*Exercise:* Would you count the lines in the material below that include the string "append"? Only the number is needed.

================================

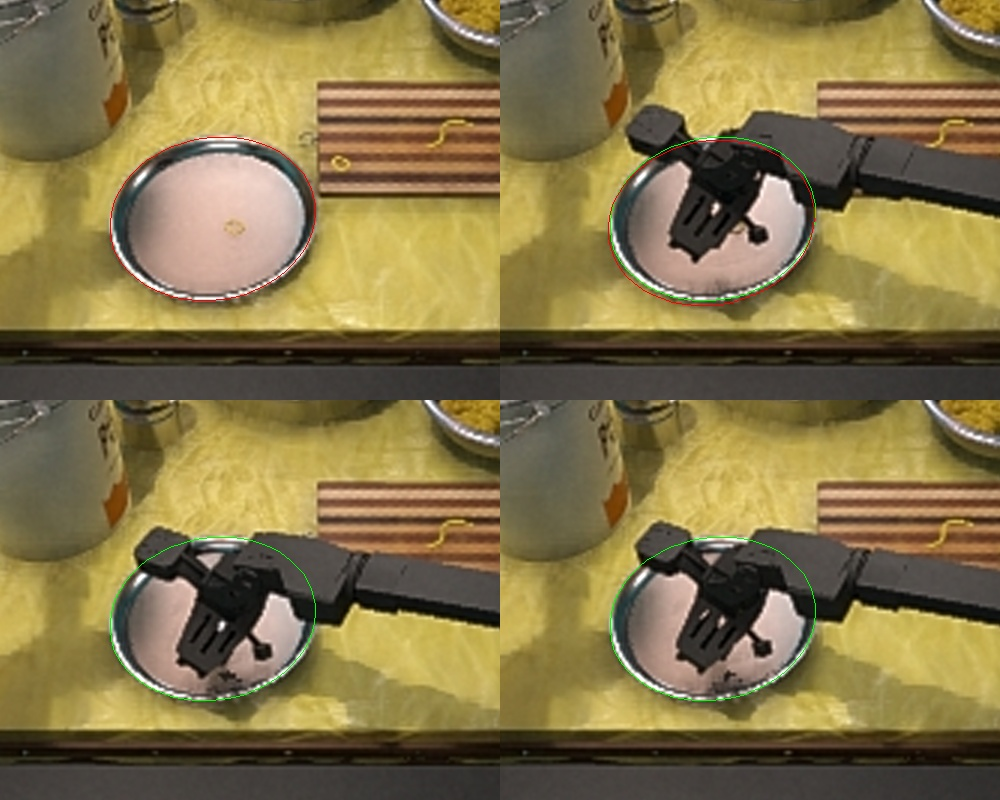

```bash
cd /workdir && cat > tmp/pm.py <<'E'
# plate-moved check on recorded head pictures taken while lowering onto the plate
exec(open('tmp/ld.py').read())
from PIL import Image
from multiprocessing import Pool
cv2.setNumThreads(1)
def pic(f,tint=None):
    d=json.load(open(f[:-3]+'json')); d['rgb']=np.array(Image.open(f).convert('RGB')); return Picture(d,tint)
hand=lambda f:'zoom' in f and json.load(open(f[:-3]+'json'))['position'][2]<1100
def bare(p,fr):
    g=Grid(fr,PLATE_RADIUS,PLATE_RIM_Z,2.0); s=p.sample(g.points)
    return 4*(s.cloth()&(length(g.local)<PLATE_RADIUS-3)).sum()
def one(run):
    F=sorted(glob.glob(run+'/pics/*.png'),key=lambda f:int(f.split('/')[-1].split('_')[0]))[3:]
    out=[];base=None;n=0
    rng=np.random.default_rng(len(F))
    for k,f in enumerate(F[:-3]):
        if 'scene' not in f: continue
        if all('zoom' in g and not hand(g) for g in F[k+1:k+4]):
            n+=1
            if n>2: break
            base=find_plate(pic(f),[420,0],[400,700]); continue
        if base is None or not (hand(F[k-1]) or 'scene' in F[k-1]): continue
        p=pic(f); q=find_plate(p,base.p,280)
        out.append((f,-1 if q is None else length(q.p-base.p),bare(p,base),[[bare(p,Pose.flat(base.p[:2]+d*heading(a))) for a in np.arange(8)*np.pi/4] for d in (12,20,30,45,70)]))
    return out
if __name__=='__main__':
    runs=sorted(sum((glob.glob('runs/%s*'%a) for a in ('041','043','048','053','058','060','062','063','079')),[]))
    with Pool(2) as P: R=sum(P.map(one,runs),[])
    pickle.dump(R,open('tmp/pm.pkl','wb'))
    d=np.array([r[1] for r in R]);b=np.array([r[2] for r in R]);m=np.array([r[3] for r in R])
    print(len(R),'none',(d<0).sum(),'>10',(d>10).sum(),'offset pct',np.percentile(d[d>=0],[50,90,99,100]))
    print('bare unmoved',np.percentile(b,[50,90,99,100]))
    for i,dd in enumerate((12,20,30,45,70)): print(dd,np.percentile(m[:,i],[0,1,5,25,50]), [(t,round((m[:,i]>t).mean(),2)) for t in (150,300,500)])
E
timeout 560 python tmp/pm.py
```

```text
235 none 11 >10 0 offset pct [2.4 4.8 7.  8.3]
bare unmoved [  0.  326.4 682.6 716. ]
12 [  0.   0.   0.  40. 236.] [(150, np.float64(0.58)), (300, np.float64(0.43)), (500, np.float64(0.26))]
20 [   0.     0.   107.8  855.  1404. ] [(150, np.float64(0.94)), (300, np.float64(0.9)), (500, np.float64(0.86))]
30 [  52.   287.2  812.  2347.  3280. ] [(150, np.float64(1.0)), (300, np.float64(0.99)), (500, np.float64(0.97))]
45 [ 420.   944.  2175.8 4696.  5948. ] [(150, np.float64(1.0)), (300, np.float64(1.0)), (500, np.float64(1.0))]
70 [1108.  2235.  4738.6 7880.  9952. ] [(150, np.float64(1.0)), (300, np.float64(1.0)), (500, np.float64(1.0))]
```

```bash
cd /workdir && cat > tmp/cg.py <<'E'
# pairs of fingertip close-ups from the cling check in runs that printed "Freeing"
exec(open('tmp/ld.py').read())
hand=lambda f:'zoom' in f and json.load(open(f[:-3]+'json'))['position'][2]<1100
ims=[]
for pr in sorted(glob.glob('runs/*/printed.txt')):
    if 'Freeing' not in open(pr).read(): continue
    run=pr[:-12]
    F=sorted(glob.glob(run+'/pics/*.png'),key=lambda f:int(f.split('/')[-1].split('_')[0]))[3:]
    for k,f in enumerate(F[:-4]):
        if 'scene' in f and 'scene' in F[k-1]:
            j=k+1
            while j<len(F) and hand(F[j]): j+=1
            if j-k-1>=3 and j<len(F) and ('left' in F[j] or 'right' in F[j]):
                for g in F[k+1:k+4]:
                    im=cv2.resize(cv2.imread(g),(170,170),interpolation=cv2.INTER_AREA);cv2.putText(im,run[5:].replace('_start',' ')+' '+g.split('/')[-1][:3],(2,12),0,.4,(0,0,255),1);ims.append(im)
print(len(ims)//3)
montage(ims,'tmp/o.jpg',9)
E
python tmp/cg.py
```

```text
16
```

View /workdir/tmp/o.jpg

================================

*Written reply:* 2